6. Strategies to study resistance mechanisms

To increase our understanding of immunotherapy resistance, we suggest to analyze this process on the basis of the three different nodes that are involved in an effective anti‐tumor immune response.

First, a diverse T‐cell pool is required that can respond to a wide variety of tumor‐associated antigens. The currently used immunotherapeutic strategies that exploit the activity of the endogenous T‐cell compartment appear predominantly effective in tumors with median to high mutational loads, consistent with a role of neo‐antigen recognition in tumor control. While the occurrence of neo‐antigen reactive T‐cells appears to be a common trait in human melanoma (Robbins et al., 2013; van Rooij et al., 2013), more direct evidence for their role in tumor control is still lacking. Longitudinal immune monitoring of neo‐antigen‐specific T‐cells in a setting of cancer immunotherapy, using polychromatic flow cytometry or mass cytometry (Bendall et al., 2011) should be of value here. In a similar manner, assessment of immune competence (i.e. the ability to elicit a polyfunctional T‐cell response) on a per patient basis could help guide eligibility for immunotherapeutic intervention.

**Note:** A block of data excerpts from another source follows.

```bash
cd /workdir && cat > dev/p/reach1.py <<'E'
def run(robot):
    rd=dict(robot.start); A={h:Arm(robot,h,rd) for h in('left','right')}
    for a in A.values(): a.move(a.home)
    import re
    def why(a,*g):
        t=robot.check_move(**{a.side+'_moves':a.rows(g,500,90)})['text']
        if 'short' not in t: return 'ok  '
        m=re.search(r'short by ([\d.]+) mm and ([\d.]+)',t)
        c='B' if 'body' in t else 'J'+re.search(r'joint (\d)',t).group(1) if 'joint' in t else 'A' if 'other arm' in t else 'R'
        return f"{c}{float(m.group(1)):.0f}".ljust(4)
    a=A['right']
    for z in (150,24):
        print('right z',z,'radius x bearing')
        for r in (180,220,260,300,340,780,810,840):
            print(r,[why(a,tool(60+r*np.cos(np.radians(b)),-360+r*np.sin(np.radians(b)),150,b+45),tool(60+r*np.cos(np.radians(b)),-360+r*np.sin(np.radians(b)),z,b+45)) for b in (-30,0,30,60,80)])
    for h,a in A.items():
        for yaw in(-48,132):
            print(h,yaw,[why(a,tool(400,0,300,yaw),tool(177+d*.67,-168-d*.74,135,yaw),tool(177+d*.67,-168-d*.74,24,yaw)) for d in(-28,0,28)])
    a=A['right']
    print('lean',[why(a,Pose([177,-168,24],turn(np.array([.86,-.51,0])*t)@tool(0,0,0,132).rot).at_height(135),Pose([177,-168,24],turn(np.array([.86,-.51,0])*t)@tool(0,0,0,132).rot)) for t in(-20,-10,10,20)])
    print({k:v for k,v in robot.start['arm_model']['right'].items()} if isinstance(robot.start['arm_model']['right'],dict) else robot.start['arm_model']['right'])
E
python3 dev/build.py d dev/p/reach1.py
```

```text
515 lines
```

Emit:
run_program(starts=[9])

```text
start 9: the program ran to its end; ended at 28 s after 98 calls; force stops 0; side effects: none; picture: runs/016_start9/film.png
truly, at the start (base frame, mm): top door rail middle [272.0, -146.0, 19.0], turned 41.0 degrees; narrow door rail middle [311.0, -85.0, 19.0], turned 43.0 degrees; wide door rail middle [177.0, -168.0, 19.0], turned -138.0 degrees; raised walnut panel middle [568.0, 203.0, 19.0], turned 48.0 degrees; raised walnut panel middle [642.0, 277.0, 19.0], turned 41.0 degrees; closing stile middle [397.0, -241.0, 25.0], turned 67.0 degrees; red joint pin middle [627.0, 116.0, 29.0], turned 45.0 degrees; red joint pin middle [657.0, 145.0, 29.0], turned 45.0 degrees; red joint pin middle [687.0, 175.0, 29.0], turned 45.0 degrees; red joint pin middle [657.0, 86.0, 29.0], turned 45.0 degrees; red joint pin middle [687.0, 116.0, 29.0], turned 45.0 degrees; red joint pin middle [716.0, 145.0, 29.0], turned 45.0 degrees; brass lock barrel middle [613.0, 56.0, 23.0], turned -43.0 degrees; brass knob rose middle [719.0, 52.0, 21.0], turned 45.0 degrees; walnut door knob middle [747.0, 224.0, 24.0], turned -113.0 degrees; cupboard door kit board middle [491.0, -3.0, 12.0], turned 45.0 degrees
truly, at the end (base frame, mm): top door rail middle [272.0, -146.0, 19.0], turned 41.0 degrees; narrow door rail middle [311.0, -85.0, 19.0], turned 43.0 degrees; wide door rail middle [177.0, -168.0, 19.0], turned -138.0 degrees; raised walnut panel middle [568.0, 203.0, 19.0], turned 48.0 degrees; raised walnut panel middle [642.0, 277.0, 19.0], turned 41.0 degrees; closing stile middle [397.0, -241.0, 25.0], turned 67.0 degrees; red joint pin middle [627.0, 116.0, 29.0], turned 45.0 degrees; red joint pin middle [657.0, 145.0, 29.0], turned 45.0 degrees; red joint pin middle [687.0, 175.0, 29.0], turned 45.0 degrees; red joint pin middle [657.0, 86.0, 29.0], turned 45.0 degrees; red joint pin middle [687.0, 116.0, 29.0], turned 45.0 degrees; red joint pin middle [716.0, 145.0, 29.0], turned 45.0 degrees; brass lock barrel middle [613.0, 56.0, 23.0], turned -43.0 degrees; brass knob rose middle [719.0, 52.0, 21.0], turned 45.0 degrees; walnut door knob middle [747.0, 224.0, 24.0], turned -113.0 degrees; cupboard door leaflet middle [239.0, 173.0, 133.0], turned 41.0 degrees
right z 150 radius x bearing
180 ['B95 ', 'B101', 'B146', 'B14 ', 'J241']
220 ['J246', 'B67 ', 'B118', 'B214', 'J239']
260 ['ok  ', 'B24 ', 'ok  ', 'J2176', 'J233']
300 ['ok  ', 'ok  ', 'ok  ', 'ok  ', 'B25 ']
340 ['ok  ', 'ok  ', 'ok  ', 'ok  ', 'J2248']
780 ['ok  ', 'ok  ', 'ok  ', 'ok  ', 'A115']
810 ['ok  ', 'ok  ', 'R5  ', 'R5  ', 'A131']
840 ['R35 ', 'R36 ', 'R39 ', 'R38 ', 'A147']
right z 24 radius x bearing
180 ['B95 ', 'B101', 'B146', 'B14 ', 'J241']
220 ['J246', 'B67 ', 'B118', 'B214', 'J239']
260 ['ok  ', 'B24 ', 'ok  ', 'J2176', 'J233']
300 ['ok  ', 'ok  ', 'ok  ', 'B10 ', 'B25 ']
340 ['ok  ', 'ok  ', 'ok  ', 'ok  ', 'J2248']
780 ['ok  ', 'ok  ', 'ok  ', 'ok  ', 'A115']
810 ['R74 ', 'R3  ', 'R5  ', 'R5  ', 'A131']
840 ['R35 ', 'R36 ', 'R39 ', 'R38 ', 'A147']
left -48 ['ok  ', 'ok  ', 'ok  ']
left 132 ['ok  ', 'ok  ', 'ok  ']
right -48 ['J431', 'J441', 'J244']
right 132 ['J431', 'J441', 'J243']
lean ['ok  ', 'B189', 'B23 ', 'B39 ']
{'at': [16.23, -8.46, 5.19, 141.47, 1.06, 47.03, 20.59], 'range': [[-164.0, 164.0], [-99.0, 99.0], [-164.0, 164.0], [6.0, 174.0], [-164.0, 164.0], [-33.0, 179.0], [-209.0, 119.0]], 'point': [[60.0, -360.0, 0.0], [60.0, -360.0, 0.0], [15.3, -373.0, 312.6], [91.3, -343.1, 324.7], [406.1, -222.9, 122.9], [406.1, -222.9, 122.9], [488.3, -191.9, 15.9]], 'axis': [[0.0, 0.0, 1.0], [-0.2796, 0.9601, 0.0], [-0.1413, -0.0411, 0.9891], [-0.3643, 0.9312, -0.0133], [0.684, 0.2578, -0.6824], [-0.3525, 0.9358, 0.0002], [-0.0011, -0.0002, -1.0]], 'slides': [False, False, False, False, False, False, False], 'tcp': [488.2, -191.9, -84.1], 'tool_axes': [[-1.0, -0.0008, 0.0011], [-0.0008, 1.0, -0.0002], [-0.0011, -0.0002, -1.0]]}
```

Second, to study the homing capacity of endogenously activated T‐cells in the context of immune escape, we need to address to what extent the tumor microenvironment is capable of triggering T‐cell infiltration. To study this, pre‐therapy tumor biopsies can be taken from patients included in immunotherapy trials and predictive gene‐expression signatures established that correlate with ongoing or subsequent T‐cell infiltration or with clinical benefit (Ji et al., 2012).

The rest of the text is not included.